Fig. 4. STING condensation and activation by PC7A polymer occurs through a distinct binding site from cGAMP.

a, Schematic of site-directed mutagenesis on the STING structure. Mutation sites are distinct from the cGAMP-binding pocket. b,c, STING mutation of E296A/D297A abolishes STING condensation (b) and immune activation (c) in response to PC7A. Other mutations in STING do not affect PC7A-induced STING activation. Data are mean ± s.d. n = 3 biologically independent experiments. Statistical analysis was performed using one-way ANOVA. d–f, PC7A retains immune activity in several cGAMP-resistant STING variants. R232H in THP1 cells (d) or R238A/Y240A in HeLa cells (f) abrogates cGAMP binding. Q273A/A277Q (e,f), which disrupts the tetramer interface and cGAMP-mediated STING oligomerization, abolishes STING activation by cGAMP but not by PC7A. Data are mean ± s.d. n = 3 biologically independent experiments. Statistical analysis was performed using two-tailed Student’s t-tests. c, cGAMP; m, mock; p, PC7A polymer.

Fig. 5. PC7A and cGAMP show synergistic antitumour efficacy in tumour-bearing mice.

a–f, MC38 (a–c) and TC-1 (d–f) tumour-bearing mice were injected intratumourally (i.t.; arrows) with 5% glucose (mock), cGAMP (2.5 μg), PC7A NPs (50 μg) or cGAMP-loaded PC7A NPs at the indicated time points. Mean tumour volume (a,d), Kaplan–Meier survival curves (b,e) and spider plots of individual tumour growth curves (c,f) are shown. PC7A NPs or cGAMP alone offer some degree of immune protection. cGAMP-loaded PC7A NPs confer a synergistic antitumour immune response, with significantly improved survival; 4 out of 7 mice in the MC38 model were tumour-free (TF). In the tumour growth studies (a and d), data are mean ± s.e.m. n = 7 (mock), n = 6 (cGAMP), n = 7 (PC7A) and n = 7 (cGAMP–PC7A) biologically independent mice in each tumour model. For a and d, statistical analysis was performed using two-tailed Student’s t-tests (versus mock). For b and e, statistical analysis was performed using Mantel–Cox tests.

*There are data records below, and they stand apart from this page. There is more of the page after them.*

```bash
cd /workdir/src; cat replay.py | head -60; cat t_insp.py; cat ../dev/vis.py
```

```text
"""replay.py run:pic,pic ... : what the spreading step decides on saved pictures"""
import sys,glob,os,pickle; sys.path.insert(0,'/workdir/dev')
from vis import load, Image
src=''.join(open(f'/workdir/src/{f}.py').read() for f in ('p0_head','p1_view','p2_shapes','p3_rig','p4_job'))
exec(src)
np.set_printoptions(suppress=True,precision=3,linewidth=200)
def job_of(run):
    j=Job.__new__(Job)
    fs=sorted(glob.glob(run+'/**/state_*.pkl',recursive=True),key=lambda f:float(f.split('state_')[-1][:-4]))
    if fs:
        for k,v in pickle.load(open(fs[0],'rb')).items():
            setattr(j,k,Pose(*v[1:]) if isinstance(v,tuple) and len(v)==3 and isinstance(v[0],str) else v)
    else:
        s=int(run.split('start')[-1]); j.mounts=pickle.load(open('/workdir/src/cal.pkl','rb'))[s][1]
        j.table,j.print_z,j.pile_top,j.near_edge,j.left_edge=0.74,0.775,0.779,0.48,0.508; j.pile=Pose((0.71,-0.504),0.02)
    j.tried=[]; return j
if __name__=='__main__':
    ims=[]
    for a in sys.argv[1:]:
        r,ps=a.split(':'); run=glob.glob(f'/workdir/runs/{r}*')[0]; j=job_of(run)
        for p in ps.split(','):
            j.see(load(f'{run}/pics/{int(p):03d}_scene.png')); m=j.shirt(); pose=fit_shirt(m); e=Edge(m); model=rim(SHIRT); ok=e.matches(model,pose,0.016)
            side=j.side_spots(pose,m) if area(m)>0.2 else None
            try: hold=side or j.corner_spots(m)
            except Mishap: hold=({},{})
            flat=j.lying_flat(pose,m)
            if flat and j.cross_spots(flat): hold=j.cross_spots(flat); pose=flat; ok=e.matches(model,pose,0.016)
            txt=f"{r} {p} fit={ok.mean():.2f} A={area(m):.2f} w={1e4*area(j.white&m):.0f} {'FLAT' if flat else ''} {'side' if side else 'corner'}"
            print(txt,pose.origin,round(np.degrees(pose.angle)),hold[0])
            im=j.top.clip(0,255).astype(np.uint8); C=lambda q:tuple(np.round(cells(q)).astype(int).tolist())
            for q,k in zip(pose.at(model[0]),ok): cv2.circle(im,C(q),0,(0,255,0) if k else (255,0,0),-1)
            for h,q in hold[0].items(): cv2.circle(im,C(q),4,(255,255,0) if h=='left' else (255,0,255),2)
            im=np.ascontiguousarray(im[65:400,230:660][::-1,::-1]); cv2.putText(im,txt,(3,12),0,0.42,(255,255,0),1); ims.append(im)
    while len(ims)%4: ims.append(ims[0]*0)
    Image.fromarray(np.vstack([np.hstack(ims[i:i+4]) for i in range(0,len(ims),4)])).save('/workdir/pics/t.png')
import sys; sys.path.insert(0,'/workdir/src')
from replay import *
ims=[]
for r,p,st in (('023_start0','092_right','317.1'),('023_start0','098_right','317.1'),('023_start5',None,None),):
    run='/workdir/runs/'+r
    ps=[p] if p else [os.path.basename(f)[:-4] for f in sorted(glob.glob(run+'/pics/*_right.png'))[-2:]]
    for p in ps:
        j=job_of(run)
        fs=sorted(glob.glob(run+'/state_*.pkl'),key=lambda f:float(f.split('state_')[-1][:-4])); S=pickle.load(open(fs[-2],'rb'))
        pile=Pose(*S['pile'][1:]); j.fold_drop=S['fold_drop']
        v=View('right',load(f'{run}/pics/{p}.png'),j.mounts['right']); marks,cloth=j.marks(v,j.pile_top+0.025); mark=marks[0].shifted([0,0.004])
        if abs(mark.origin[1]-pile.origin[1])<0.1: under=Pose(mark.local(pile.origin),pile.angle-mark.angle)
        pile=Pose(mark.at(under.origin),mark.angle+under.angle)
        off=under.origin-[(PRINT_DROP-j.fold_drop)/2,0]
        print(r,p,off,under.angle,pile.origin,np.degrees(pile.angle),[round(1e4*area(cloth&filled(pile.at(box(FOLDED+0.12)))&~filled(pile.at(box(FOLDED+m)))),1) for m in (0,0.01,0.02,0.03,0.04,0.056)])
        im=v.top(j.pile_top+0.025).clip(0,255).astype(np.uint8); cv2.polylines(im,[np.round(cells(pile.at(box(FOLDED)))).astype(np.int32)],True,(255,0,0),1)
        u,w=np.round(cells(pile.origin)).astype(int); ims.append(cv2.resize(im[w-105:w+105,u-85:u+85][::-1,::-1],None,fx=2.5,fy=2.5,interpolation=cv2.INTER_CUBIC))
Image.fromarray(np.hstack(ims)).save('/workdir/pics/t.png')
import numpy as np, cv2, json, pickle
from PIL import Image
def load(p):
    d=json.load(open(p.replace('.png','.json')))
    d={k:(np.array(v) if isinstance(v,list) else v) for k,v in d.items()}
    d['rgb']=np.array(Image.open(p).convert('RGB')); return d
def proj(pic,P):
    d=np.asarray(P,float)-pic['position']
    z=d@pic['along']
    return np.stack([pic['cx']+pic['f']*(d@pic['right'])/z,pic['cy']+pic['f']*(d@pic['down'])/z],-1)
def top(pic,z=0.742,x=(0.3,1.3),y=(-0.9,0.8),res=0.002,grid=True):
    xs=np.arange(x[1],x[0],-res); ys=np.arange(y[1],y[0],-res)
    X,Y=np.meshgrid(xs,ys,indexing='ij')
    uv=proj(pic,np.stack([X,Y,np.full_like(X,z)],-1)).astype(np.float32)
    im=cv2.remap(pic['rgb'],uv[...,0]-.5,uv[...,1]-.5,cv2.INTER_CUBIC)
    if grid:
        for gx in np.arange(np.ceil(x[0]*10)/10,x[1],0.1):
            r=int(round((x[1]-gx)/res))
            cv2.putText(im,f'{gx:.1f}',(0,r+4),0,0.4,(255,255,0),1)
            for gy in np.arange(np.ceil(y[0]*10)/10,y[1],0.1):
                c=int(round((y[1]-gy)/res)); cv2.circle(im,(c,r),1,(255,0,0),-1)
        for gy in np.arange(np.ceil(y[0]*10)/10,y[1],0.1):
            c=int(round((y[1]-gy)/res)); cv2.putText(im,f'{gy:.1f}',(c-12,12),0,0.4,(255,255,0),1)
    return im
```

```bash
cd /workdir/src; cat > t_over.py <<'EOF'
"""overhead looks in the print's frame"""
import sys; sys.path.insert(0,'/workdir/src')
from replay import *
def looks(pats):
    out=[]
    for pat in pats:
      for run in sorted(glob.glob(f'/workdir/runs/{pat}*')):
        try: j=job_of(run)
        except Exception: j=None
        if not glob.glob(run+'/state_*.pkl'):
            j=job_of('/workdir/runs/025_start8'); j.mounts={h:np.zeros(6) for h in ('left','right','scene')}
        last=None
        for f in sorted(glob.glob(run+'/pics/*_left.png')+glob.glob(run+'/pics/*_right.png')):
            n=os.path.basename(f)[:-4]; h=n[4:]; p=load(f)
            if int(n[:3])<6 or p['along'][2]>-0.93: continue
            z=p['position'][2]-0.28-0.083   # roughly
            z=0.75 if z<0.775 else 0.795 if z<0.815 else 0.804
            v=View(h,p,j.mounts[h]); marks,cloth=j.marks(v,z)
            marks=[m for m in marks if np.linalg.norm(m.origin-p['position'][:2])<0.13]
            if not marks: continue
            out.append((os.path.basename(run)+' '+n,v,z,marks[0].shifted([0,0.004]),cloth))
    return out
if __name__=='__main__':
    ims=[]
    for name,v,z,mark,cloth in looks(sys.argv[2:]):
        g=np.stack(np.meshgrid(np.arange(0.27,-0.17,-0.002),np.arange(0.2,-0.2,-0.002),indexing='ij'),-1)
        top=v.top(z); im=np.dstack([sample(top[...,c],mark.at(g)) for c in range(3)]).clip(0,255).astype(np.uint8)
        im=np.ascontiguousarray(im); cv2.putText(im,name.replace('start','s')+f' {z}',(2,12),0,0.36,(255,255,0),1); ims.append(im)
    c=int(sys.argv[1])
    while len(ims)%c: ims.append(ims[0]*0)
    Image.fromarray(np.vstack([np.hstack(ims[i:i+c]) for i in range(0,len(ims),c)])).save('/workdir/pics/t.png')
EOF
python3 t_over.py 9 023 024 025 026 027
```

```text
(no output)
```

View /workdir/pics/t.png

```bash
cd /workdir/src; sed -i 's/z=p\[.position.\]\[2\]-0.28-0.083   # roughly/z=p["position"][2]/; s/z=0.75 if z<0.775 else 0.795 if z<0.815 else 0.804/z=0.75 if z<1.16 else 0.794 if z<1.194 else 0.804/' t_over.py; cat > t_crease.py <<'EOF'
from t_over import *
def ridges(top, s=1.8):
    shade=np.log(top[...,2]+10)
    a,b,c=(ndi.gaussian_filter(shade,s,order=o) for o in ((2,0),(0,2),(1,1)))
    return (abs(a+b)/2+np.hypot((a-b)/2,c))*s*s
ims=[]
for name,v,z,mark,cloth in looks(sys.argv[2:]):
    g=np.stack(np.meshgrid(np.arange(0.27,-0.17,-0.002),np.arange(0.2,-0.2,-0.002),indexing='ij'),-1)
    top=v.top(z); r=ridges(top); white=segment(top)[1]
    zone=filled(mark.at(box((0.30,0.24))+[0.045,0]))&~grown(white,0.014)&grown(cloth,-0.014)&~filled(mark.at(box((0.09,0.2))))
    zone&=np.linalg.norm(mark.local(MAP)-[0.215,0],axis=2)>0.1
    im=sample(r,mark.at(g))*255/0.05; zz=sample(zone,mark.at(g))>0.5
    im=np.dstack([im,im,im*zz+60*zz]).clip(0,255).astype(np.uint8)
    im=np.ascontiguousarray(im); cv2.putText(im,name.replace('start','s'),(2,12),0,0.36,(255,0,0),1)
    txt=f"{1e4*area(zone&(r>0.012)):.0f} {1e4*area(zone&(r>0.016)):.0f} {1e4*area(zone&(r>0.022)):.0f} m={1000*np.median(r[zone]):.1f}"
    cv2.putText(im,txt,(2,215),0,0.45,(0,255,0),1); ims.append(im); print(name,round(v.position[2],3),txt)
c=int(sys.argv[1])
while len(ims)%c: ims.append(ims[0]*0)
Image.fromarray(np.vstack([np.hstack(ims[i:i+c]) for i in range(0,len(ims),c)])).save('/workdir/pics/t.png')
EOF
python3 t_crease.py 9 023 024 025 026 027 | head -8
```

Fig. 6. PC7A and cGAMP show synergistic STING activation in fresh human tissues.

a–f, Free cGAMP alone is unable to activate STING, whereas PC7A NPs and cGAMP-loaded PC7A NPs demonstrate effective STING activation. Fresh surgically resected sentinel lymph nodes (SLN) (a,b) or squamous cell carcinoma samples from the base of tongue (SCC-BOT) (c–f) were divided into multiple sections (1–5 mm³) and injected with 5% glucose, free cGAMP, PC7A NPs or cGAMP-loaded PC7A NPs in 5% glucose solutions. IFNB1 (a,c,e) and CXCL10 (b,d,f) gene expression was measured after 24 h incubation. e,f, The CD45⁺ cell population exhibited an enhanced level of STING activation compared with CD45⁻ cells. Data are mean ± s.d. n = 4 SLN sections from the same patient in a and b. n = 4 SCC-BOT tumour sections from the same patient in c–f. Statistical analysis was performed using two-tailed Student’s t-tests.